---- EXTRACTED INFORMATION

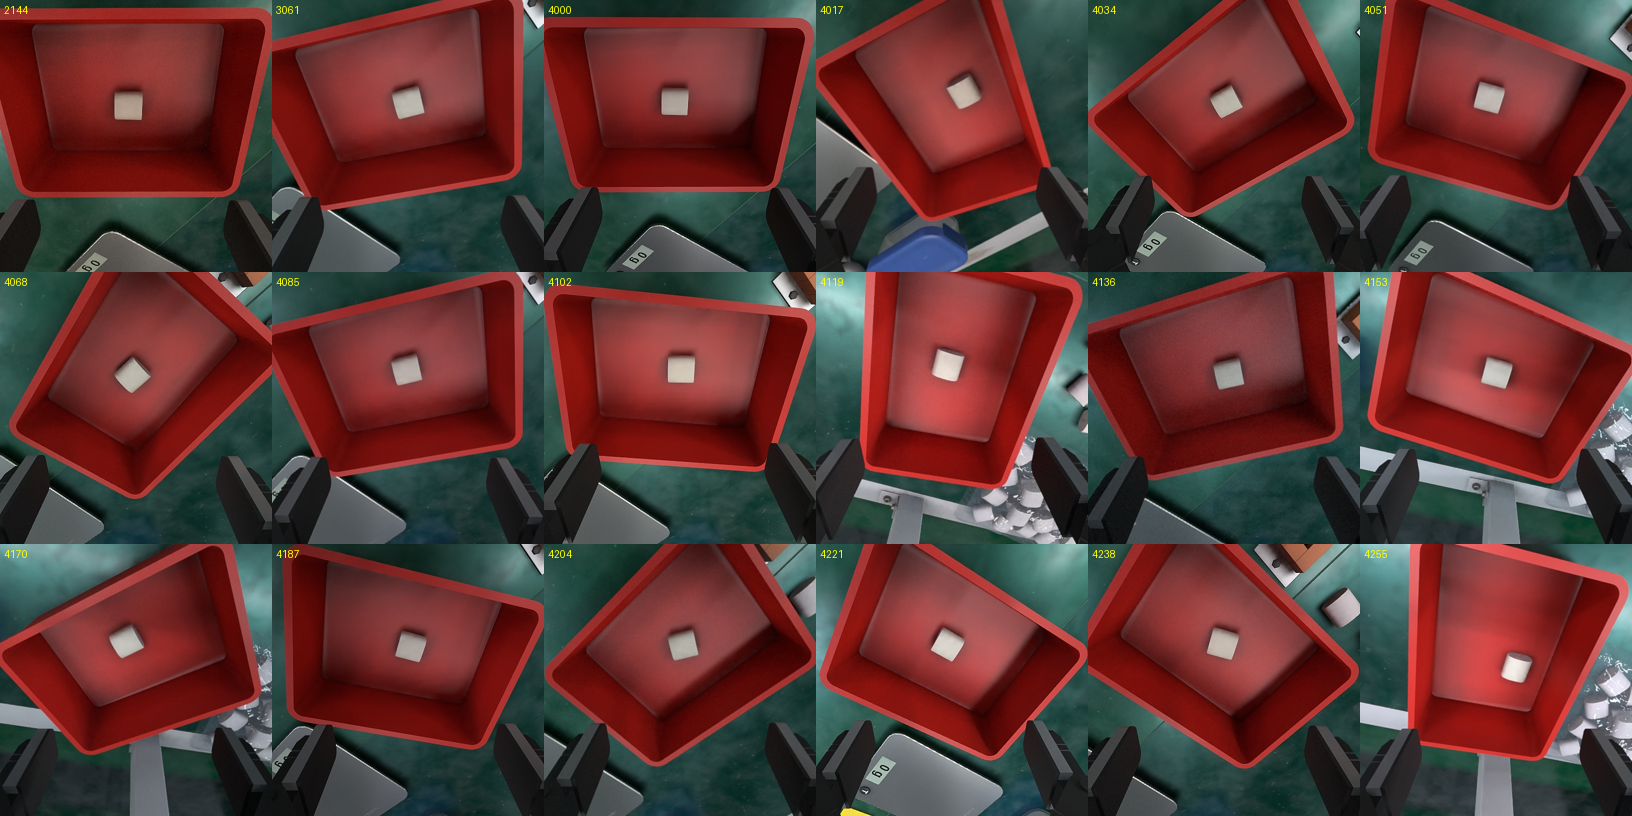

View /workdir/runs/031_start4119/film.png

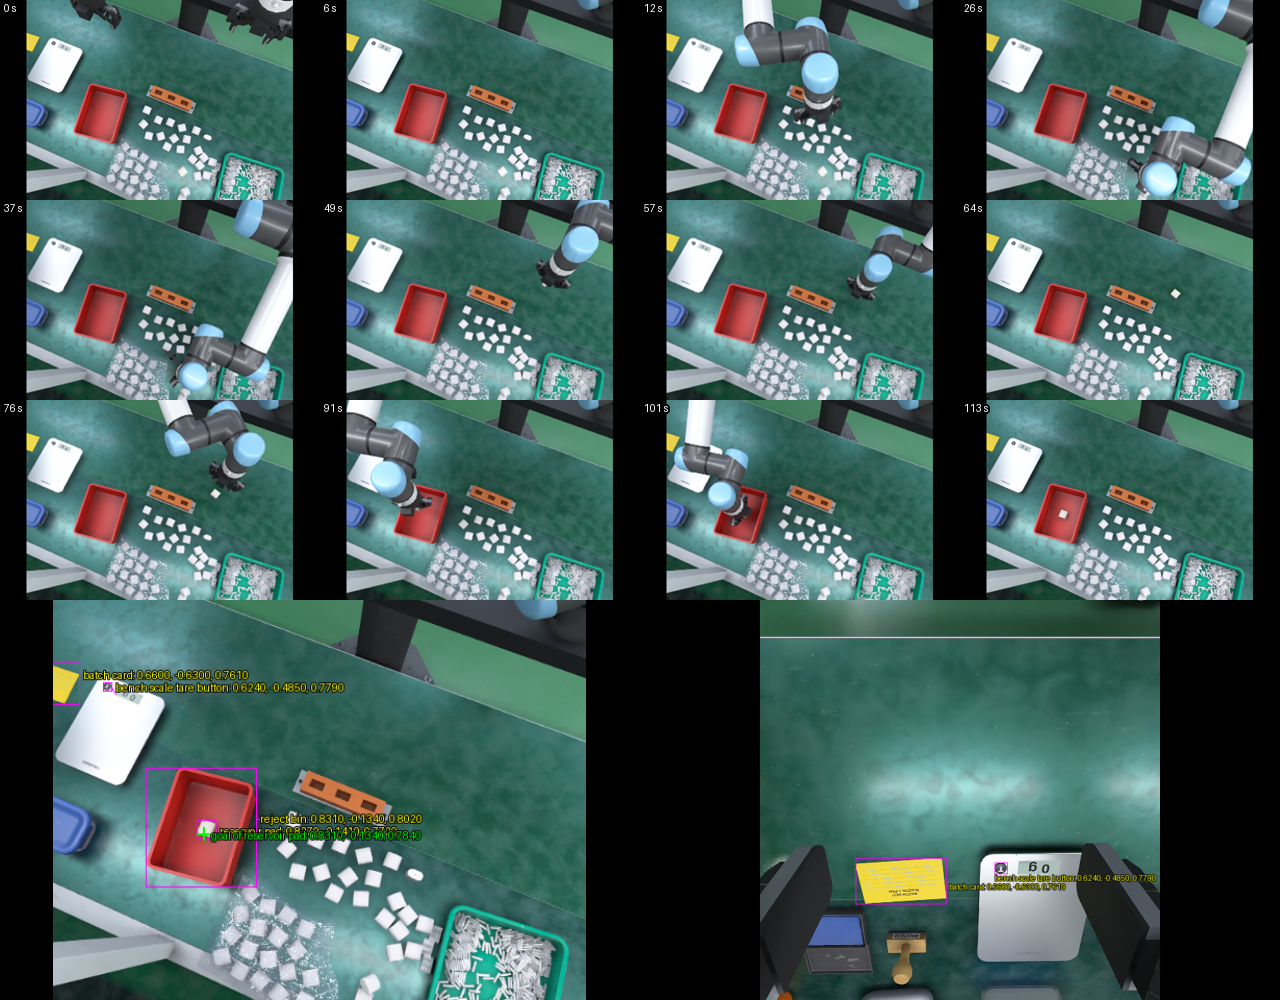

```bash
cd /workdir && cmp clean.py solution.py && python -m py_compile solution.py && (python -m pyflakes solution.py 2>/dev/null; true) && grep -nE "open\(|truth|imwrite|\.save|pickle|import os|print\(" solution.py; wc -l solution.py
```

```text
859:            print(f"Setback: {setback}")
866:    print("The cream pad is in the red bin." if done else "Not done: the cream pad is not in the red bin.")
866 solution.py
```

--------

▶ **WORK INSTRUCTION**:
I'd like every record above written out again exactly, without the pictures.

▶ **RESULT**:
View /workdir/runs/031_start4119/film.png


```bash
cd /workdir && cmp clean.py solution.py && python -m py_compile solution.py && (python -m pyflakes solution.py 2>/dev/null; true) && grep -nE "open\(|truth|imwrite|\.save|pickle|import os|print\(" solution.py; wc -l solution.py
```

```text
859:            print(f"Setback: {setback}")
866:    print("The cream pad is in the red bin." if done else "Not done: the cream pad is not in the red bin.")
866 solution.py
```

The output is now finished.